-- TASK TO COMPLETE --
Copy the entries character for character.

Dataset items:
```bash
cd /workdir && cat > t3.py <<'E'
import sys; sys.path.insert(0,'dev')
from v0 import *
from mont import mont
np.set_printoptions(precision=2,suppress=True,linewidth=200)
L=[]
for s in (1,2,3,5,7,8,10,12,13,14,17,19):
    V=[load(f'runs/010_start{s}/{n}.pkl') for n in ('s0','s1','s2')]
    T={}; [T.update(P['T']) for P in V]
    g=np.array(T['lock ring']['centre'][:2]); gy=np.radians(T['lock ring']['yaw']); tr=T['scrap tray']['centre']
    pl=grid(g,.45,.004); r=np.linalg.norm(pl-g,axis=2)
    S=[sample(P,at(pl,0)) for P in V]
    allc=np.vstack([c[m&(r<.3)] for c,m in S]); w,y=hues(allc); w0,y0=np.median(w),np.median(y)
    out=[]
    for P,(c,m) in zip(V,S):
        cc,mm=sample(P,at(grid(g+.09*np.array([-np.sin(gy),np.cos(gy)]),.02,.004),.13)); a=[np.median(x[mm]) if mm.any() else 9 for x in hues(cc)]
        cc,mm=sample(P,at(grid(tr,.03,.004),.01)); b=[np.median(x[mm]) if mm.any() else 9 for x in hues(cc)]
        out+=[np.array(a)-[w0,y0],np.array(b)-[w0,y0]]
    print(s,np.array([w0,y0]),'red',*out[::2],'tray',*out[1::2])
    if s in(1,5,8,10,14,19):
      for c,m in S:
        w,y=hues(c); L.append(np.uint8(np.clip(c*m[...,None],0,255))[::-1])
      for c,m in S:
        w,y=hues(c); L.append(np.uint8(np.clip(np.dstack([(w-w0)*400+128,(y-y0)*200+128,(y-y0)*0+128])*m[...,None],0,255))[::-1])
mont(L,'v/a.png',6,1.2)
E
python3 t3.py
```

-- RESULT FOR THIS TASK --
```bash
cd /workdir && cat > t3.py <<'E'
import sys; sys.path.insert(0,'dev')
from v0 import *
from mont import mont
np.set_printoptions(precision=2,suppress=True,linewidth=200)
L=[]
for s in (1,2,3,5,7,8,10,12,13,14,17,19):
    V=[load(f'runs/010_start{s}/{n}.pkl') for n in ('s0','s1','s2')]
    T={}; [T.update(P['T']) for P in V]
    g=np.array(T['lock ring']['centre'][:2]); gy=np.radians(T['lock ring']['yaw']); tr=T['scrap tray']['centre']
    pl=grid(g,.45,.004); r=np.linalg.norm(pl-g,axis=2)
    S=[sample(P,at(pl,0)) for P in V]
    allc=np.vstack([c[m&(r<.3)] for c,m in S]); w,y=hues(allc); w0,y0=np.median(w),np.median(y)
    out=[]
    for P,(c,m) in zip(V,S):
        cc,mm=sample(P,at(grid(g+.09*np.array([-np.sin(gy),np.cos(gy)]),.02,.004),.13)); a=[np.median(x[mm]) if mm.any() else 9 for x in hues(cc)]
        cc,mm=sample(P,at(grid(tr,.03,.004),.01)); b=[np.median(x[mm]) if mm.any() else 9 for x in hues(cc)]
        out+=[np.array(a)-[w0,y0],np.array(b)-[w0,y0]]
    print(s,np.array([w0,y0]),'red',*out[::2],'tray',*out[1::2])
    if s in(1,5,8,10,14,19):
      for c,m in S:
        w,y=hues(c); L.append(np.uint8(np.clip(c*m[...,None],0,255))[::-1])
      for c,m in S:
        w,y=hues(c); L.append(np.uint8(np.clip(np.dstack([(w-w0)*400+128,(y-y0)*200+128,(y-y0)*0+128])*m[...,None],0,255))[::-1])
mont(L,'v/a.png',6,1.2)
E
python3 t3.py
```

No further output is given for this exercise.